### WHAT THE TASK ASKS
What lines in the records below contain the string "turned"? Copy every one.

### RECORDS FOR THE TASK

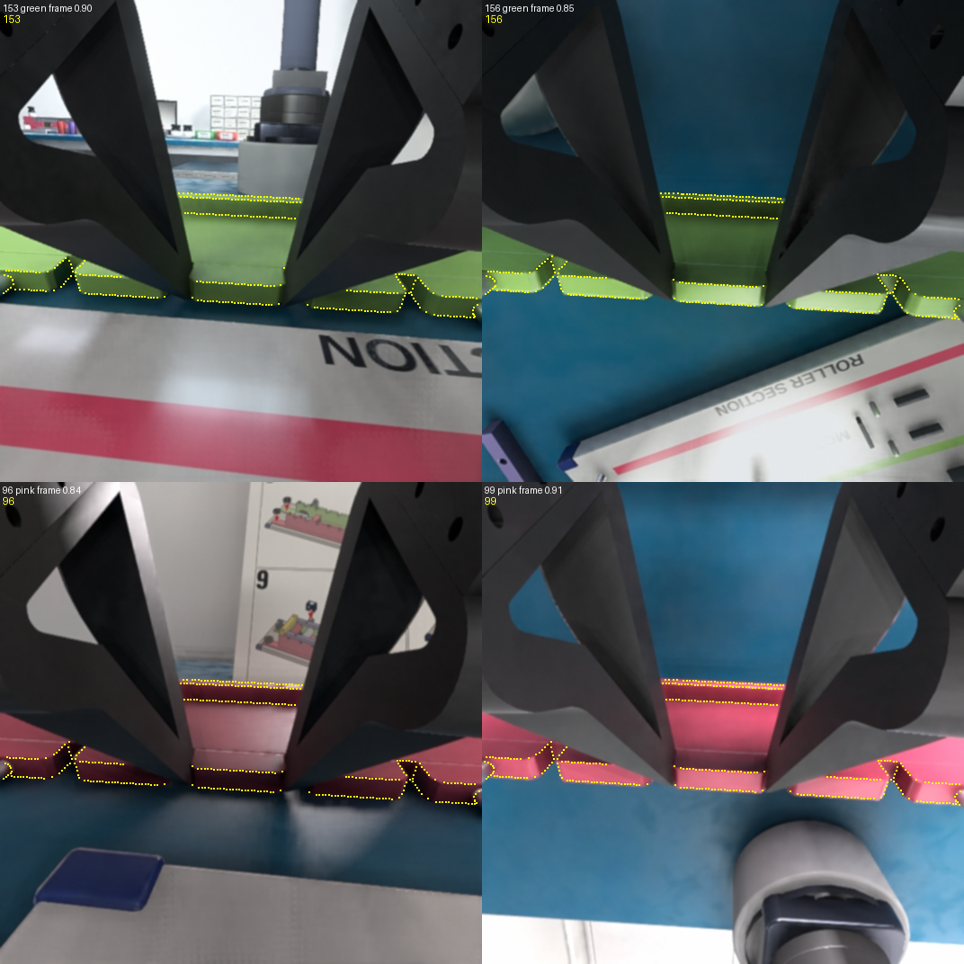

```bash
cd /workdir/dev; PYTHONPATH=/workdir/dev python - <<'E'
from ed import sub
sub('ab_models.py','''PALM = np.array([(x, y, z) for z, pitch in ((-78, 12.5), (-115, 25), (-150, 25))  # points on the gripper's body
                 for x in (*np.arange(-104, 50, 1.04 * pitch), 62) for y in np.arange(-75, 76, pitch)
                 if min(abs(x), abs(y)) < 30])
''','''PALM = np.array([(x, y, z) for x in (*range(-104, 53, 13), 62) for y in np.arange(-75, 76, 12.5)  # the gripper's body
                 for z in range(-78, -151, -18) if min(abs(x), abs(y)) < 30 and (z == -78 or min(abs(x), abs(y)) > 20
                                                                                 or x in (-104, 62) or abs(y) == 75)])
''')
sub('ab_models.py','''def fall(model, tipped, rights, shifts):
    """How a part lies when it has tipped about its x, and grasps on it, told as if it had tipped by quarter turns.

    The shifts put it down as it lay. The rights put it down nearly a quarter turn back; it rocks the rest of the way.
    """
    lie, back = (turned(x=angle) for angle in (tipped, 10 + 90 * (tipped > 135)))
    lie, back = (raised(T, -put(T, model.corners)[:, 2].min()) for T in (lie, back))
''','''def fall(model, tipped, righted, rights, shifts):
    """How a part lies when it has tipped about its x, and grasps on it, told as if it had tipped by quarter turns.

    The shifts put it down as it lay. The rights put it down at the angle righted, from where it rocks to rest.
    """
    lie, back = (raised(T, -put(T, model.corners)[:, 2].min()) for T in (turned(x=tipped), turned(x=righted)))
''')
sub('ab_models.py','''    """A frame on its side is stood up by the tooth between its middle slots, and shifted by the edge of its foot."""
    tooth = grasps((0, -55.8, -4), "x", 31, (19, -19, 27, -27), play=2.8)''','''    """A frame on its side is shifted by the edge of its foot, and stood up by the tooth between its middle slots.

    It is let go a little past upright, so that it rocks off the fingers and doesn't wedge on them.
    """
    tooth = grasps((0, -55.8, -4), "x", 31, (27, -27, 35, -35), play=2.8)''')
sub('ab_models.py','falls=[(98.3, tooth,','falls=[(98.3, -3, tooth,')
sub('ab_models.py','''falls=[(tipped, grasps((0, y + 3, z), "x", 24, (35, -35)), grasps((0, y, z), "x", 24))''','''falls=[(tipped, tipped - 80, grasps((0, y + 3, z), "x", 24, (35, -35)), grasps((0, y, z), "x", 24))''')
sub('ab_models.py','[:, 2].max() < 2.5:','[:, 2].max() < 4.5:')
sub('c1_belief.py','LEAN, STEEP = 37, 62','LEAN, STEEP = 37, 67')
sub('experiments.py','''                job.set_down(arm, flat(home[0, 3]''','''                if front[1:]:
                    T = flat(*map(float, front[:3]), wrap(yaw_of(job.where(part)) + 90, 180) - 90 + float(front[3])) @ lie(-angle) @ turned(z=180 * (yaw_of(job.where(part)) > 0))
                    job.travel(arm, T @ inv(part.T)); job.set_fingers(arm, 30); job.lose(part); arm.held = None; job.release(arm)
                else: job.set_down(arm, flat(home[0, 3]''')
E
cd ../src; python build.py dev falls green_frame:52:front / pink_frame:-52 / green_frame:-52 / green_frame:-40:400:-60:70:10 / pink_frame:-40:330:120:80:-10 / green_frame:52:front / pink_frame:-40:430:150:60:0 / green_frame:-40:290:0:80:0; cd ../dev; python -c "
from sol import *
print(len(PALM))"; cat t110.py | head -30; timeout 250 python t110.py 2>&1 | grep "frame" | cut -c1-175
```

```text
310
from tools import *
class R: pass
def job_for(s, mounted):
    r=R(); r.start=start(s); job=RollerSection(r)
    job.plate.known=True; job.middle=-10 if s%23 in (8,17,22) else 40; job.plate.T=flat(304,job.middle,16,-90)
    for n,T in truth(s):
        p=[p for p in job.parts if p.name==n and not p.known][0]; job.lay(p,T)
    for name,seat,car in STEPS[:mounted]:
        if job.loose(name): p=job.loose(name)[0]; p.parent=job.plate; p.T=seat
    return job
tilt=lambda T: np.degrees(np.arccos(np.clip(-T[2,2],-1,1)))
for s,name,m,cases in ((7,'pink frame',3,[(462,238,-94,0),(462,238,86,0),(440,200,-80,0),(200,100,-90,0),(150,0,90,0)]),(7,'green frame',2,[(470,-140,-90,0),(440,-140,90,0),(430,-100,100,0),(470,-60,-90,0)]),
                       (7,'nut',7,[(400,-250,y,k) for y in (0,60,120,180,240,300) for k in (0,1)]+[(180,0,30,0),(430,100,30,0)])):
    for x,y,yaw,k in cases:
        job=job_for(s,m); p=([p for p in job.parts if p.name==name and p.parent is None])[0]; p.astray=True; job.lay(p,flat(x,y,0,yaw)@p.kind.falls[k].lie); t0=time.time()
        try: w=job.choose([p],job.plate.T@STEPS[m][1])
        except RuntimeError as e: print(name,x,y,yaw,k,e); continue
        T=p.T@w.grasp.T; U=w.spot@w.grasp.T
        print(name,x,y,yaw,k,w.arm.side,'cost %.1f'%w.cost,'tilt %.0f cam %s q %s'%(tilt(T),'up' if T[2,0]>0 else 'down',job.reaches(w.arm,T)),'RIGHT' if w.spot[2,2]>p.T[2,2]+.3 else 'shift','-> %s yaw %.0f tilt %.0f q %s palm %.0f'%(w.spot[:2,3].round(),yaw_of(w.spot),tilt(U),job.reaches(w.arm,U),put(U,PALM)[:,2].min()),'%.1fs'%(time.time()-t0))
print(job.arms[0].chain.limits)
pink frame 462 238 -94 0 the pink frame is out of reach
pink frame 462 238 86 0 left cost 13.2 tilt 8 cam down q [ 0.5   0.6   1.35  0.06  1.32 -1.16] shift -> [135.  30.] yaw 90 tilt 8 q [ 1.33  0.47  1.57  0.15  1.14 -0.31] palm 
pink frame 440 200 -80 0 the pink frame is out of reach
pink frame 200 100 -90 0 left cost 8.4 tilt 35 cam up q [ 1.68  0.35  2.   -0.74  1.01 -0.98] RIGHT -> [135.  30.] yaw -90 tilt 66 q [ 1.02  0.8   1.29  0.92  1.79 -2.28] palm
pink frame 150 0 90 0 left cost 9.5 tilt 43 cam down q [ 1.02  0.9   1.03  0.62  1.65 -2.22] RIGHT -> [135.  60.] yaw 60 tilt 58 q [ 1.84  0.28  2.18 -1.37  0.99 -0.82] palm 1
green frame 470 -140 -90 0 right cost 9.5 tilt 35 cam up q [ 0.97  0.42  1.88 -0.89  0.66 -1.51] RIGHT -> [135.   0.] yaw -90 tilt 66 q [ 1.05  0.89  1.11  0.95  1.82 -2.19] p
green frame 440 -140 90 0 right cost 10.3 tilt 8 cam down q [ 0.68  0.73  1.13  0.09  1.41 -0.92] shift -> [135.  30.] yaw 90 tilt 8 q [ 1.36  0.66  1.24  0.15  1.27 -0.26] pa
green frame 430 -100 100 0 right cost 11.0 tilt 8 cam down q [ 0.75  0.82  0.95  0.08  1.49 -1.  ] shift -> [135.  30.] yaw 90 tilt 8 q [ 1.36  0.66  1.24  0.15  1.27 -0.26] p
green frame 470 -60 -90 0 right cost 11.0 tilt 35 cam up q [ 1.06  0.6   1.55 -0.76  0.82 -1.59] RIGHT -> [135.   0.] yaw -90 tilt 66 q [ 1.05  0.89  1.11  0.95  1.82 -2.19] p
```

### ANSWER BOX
    lie, back = (turned(x=angle) for angle in (tipped, 10 + 90 * (tipped > 135)))
    lie, back = (raised(T, -put(T, model.corners)[:, 2].min()) for T in (turned(x=tipped), turned(x=righted)))
                    T = flat(*map(float, front[:3]), wrap(yaw_of(job.where(part)) + 90, 180) - 90 + float(front[3])) @ lie(-angle) @ turned(z=180 * (yaw_of(job.where(part)) > 0))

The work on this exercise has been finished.